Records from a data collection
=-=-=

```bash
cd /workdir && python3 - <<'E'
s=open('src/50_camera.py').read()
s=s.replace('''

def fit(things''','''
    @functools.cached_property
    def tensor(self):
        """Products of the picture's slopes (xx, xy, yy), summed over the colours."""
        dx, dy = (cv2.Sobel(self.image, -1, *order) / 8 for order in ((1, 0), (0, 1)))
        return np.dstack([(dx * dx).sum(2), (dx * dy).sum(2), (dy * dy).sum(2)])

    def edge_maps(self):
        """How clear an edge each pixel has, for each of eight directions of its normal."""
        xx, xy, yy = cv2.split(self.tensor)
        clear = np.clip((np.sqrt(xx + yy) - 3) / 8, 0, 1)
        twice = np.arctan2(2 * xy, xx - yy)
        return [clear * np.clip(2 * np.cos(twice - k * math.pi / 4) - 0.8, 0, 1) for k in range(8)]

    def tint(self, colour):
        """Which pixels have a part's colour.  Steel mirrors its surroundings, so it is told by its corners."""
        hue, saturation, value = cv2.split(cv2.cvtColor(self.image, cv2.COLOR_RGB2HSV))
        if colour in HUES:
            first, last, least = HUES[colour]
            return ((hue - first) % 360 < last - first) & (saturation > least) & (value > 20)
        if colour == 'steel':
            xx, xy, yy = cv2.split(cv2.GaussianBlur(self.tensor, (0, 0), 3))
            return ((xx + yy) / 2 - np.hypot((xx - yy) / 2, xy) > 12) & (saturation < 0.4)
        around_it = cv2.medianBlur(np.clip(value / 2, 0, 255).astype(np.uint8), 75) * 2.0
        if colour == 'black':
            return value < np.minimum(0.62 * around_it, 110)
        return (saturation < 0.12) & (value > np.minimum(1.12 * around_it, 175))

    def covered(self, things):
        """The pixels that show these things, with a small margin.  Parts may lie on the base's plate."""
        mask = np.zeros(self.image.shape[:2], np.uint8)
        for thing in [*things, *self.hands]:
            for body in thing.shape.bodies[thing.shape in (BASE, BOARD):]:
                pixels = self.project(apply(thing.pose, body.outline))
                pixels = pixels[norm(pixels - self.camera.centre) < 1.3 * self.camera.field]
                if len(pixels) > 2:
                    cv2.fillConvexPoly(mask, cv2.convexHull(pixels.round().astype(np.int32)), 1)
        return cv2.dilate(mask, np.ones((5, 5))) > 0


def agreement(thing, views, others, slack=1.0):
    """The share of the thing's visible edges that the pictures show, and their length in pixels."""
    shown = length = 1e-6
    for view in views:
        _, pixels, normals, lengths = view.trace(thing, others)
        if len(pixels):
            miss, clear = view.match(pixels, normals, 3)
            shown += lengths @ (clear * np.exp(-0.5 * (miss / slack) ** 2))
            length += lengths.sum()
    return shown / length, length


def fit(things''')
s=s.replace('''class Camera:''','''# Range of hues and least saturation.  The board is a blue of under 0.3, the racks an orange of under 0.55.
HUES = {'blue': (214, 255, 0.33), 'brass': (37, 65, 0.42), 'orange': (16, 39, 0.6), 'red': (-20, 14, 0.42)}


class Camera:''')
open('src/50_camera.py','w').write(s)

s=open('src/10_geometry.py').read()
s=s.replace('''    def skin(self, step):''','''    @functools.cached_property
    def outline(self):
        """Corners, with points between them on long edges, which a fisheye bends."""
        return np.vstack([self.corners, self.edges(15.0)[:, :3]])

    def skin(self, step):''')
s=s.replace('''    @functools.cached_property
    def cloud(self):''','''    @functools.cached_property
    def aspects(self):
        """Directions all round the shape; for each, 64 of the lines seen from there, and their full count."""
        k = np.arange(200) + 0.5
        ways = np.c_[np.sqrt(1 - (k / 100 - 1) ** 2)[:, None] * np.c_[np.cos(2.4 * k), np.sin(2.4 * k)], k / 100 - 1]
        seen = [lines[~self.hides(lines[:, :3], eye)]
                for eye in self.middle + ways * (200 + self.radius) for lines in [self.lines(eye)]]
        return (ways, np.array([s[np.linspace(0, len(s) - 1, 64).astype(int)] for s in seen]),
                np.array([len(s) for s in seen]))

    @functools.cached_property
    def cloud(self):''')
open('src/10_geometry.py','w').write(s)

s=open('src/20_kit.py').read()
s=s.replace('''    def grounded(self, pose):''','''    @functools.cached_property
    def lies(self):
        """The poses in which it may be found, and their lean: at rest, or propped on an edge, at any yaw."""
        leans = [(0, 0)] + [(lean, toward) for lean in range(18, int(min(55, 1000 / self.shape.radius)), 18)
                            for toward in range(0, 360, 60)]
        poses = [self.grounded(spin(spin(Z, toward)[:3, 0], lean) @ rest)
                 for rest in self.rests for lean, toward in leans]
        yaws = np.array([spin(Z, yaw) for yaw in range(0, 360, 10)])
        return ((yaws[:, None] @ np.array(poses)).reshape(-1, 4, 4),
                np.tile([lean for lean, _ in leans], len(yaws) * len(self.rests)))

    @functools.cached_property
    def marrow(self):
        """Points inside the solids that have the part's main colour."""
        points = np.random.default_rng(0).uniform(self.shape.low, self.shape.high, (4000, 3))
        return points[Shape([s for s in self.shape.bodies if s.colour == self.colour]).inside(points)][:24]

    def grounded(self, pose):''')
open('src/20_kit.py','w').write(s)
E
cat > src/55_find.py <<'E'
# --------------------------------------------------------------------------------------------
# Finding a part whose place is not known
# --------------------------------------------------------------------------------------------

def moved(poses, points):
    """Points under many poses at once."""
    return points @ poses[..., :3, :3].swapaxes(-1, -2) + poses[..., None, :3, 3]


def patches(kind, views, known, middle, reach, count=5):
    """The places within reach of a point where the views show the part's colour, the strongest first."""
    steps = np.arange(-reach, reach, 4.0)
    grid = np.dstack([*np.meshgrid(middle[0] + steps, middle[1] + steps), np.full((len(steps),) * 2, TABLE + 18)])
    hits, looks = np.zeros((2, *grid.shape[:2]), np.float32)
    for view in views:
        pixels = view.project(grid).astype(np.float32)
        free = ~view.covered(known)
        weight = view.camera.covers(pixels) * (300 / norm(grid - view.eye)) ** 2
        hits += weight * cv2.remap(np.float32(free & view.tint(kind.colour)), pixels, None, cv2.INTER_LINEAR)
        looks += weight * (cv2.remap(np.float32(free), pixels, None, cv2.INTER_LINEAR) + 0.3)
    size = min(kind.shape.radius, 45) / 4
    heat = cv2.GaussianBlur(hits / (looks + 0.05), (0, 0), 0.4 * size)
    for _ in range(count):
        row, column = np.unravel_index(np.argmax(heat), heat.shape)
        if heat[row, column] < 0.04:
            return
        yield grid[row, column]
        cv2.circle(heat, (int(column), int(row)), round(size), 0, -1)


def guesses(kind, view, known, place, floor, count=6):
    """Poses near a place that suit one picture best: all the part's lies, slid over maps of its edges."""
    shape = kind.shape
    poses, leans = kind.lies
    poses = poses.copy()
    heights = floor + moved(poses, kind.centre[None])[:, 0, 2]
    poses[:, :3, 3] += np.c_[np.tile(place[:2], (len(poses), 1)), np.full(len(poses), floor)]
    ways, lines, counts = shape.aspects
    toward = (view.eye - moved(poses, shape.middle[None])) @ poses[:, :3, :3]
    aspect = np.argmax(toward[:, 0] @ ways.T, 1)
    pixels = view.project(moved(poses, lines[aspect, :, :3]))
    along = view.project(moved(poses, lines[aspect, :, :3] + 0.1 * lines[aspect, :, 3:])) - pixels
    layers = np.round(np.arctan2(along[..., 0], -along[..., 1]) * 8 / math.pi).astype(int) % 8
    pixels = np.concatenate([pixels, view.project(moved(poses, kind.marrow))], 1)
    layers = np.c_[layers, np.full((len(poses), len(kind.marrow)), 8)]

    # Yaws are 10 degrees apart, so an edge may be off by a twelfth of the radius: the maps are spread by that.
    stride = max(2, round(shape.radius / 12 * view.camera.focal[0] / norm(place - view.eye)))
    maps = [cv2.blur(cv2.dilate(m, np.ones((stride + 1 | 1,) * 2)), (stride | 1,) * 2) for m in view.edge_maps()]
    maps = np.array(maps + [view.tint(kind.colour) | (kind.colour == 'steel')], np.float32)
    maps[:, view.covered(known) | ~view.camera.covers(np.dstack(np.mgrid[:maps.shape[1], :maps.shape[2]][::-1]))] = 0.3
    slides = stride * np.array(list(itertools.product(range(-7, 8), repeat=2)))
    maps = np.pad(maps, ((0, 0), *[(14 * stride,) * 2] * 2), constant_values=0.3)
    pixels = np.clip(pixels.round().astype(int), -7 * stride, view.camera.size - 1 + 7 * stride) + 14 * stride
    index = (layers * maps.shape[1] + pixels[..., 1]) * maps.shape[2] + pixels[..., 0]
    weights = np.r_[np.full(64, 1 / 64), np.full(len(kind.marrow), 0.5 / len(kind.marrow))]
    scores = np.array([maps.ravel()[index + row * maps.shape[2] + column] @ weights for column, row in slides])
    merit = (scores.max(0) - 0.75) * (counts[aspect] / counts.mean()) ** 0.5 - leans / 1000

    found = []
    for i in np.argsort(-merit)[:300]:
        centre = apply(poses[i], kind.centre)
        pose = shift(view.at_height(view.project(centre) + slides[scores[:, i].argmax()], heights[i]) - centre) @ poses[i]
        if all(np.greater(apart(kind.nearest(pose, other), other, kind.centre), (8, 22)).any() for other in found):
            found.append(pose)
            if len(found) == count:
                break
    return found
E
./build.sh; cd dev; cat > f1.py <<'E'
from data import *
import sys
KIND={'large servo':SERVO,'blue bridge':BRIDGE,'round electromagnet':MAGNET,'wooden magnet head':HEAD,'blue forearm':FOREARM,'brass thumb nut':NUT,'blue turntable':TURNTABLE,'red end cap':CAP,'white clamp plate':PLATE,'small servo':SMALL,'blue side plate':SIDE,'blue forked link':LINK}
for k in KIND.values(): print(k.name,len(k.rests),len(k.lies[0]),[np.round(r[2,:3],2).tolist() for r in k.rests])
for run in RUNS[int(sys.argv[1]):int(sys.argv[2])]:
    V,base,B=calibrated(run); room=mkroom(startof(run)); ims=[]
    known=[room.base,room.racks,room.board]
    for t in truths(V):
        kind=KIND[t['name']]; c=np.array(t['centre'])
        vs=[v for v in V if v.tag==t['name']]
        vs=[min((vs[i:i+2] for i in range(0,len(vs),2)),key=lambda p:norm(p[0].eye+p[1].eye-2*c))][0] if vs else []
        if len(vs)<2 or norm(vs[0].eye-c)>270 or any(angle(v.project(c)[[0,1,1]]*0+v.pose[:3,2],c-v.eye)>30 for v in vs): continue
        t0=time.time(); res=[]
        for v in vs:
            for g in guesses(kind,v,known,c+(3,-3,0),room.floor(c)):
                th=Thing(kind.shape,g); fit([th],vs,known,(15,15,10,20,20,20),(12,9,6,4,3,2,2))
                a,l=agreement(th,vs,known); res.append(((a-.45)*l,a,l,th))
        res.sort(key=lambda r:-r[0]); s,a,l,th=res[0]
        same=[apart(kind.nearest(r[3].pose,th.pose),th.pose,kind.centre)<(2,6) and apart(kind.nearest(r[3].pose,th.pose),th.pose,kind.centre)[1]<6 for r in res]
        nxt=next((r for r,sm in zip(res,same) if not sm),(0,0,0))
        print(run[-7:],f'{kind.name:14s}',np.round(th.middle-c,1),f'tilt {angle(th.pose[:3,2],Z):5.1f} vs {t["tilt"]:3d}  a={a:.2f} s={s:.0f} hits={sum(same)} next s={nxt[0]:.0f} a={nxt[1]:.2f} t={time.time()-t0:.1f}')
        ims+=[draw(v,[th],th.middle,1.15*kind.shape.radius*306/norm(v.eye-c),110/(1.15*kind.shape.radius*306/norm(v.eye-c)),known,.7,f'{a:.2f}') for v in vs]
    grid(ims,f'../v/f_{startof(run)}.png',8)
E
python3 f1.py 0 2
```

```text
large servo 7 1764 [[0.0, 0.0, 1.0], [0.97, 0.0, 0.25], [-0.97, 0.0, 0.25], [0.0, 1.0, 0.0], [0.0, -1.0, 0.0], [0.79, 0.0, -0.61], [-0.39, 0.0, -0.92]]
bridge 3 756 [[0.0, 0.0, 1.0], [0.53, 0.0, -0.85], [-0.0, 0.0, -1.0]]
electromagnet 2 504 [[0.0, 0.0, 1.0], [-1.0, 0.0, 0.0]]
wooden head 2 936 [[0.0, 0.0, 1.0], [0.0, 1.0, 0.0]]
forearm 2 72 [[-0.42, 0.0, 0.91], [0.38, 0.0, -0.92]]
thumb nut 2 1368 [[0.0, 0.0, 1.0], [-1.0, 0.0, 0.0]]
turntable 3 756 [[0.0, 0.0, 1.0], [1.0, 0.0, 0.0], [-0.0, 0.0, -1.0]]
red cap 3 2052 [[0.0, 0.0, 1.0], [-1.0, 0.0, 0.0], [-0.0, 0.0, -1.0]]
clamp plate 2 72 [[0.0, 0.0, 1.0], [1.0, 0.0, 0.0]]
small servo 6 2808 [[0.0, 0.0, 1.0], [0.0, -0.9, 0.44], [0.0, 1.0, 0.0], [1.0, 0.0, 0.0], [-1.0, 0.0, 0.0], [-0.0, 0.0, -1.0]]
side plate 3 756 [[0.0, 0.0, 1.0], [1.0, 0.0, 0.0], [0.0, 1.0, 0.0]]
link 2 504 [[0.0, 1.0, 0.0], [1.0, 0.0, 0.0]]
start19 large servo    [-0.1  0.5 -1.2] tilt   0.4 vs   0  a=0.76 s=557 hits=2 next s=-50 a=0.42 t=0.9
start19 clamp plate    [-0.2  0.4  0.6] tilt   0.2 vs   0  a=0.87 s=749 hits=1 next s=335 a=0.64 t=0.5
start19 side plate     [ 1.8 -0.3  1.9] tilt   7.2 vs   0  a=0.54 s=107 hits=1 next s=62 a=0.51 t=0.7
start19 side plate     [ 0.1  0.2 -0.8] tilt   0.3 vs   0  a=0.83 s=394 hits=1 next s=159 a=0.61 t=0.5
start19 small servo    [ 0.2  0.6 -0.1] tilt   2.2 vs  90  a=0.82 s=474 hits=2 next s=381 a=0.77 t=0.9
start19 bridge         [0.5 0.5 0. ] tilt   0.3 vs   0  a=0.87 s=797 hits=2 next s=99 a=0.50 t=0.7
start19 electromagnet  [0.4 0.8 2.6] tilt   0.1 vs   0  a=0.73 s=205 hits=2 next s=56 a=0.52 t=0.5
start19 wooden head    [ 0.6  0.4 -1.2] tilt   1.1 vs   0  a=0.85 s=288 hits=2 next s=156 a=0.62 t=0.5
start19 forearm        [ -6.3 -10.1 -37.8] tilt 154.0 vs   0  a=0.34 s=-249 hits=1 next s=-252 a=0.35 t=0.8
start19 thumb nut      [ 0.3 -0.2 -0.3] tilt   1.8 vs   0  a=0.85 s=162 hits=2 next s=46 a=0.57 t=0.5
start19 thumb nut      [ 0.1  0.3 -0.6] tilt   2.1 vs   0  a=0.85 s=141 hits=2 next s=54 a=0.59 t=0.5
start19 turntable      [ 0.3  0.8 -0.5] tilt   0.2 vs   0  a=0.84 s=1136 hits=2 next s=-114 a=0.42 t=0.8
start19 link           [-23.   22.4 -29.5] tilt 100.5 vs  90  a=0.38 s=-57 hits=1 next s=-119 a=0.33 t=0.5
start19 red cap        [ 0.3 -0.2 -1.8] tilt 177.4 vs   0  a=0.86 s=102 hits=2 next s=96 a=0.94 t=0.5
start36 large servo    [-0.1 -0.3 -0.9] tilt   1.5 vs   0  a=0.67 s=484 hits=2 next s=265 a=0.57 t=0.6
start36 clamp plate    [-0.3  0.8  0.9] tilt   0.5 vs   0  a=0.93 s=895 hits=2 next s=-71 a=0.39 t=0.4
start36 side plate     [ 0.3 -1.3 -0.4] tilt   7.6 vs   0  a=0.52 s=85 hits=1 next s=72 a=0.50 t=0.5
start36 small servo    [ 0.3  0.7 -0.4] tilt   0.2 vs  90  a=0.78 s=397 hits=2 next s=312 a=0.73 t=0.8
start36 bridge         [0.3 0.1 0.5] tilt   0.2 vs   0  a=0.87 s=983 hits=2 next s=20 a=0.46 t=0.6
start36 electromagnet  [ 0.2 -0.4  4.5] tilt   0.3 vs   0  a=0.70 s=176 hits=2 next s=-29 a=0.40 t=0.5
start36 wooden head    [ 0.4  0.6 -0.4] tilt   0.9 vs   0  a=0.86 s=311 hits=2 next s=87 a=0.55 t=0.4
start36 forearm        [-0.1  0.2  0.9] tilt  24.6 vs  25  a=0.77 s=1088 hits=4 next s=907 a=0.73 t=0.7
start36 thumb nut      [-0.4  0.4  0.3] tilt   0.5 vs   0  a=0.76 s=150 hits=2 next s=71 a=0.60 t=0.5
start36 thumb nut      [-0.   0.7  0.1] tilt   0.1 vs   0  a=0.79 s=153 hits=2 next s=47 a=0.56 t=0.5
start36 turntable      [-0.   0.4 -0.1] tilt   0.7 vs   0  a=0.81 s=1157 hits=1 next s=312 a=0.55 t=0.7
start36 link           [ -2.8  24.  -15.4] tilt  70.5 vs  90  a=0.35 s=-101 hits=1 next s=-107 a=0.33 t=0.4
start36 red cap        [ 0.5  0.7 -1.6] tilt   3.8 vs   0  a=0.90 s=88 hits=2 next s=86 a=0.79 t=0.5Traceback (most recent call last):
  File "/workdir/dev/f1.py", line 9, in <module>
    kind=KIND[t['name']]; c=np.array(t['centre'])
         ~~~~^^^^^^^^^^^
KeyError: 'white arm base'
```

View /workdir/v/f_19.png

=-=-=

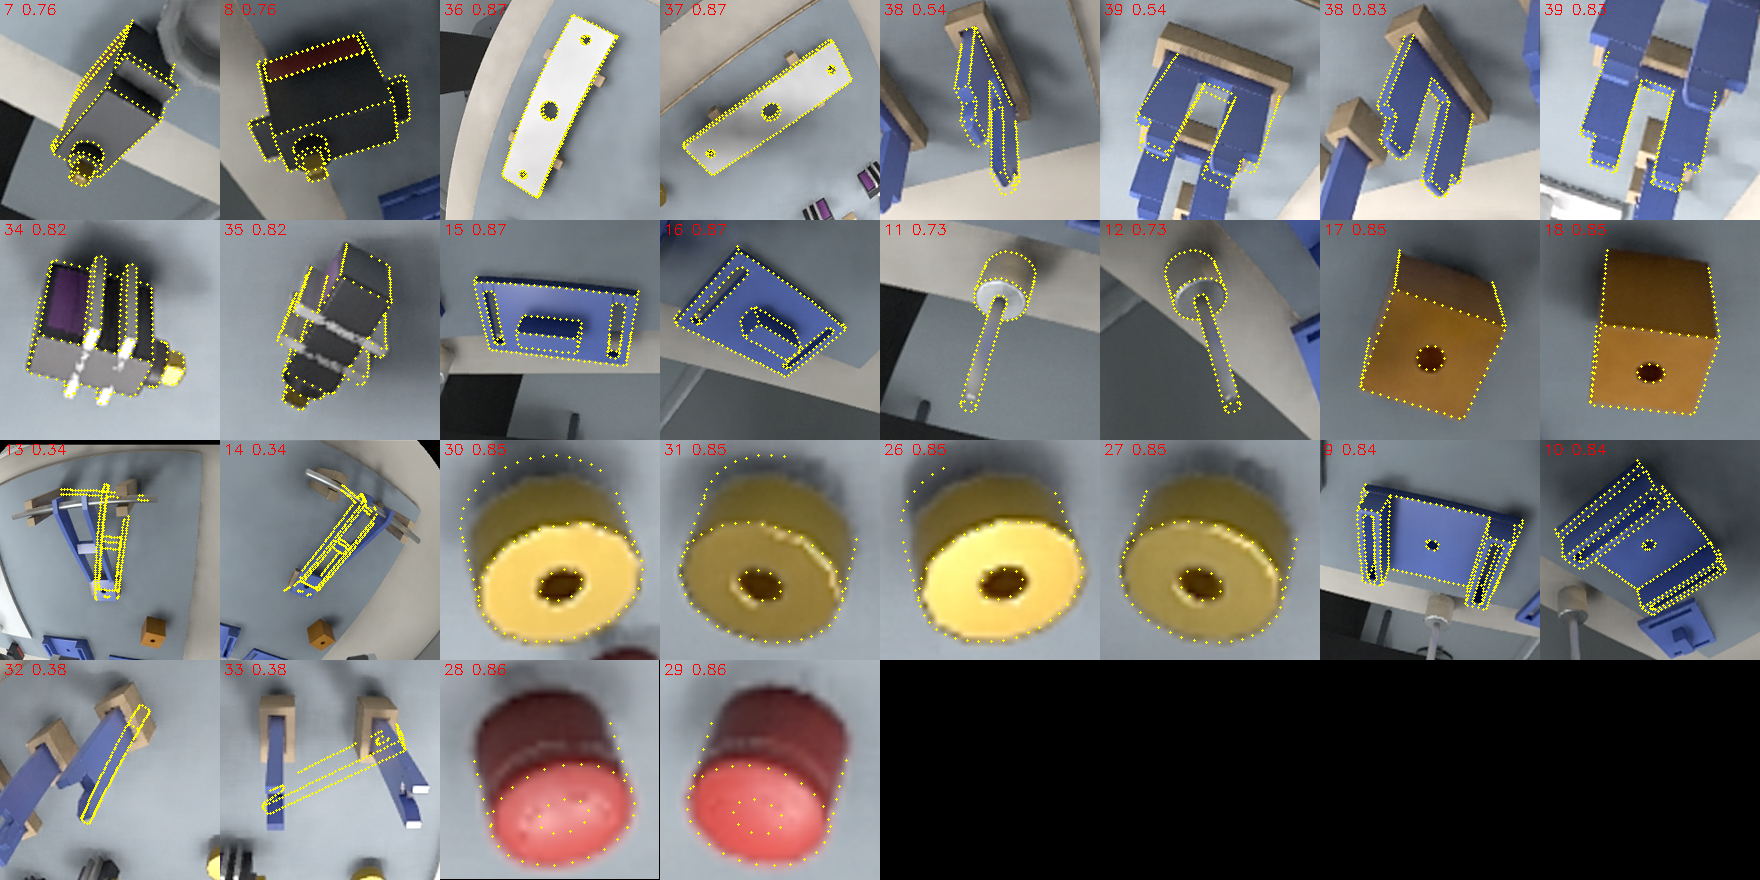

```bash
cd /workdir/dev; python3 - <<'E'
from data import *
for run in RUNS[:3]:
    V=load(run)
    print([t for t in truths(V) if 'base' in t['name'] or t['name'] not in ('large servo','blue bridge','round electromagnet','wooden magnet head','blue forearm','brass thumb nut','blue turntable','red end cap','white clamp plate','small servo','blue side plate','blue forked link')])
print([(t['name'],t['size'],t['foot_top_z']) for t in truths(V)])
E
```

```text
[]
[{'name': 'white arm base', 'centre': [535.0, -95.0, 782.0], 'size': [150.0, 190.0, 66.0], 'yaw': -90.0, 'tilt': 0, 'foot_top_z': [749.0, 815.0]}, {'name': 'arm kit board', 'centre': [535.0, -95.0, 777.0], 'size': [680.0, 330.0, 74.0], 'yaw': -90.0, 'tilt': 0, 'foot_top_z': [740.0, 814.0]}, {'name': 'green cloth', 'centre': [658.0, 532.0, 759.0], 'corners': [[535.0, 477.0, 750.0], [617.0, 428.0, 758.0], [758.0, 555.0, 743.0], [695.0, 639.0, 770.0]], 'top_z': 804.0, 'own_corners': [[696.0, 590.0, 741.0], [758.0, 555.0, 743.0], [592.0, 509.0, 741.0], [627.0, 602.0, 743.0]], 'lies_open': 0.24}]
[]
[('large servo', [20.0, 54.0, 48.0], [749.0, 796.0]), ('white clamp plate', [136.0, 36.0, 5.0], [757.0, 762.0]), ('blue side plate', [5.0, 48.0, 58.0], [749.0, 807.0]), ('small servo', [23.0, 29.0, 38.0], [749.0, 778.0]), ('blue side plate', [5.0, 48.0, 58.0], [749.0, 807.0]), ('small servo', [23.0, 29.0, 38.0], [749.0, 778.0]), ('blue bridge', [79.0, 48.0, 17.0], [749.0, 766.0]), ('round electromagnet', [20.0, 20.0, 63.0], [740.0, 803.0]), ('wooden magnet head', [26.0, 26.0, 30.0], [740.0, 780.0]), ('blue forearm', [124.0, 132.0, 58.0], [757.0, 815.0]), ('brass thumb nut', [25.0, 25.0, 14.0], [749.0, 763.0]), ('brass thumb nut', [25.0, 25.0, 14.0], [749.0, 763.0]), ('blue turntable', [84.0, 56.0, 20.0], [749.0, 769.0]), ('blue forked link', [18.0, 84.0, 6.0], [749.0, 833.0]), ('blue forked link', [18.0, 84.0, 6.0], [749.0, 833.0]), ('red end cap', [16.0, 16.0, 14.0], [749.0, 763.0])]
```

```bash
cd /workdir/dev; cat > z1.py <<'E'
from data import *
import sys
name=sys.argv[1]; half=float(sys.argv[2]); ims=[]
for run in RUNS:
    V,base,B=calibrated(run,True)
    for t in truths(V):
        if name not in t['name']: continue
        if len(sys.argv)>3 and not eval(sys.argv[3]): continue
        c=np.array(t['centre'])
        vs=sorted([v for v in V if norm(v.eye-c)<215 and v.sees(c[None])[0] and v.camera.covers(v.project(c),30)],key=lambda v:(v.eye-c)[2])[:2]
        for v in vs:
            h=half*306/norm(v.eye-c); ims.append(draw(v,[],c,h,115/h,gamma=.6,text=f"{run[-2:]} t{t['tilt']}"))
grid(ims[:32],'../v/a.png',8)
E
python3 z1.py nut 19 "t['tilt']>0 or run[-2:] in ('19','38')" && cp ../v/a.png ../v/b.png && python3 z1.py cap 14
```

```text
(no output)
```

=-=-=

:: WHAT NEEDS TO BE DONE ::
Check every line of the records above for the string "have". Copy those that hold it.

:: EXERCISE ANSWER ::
        """Which pixels have a part's colour.  Steel mirrors its surroundings, so it is told by its corners."""
        """Points inside the solids that have the part's main colour."""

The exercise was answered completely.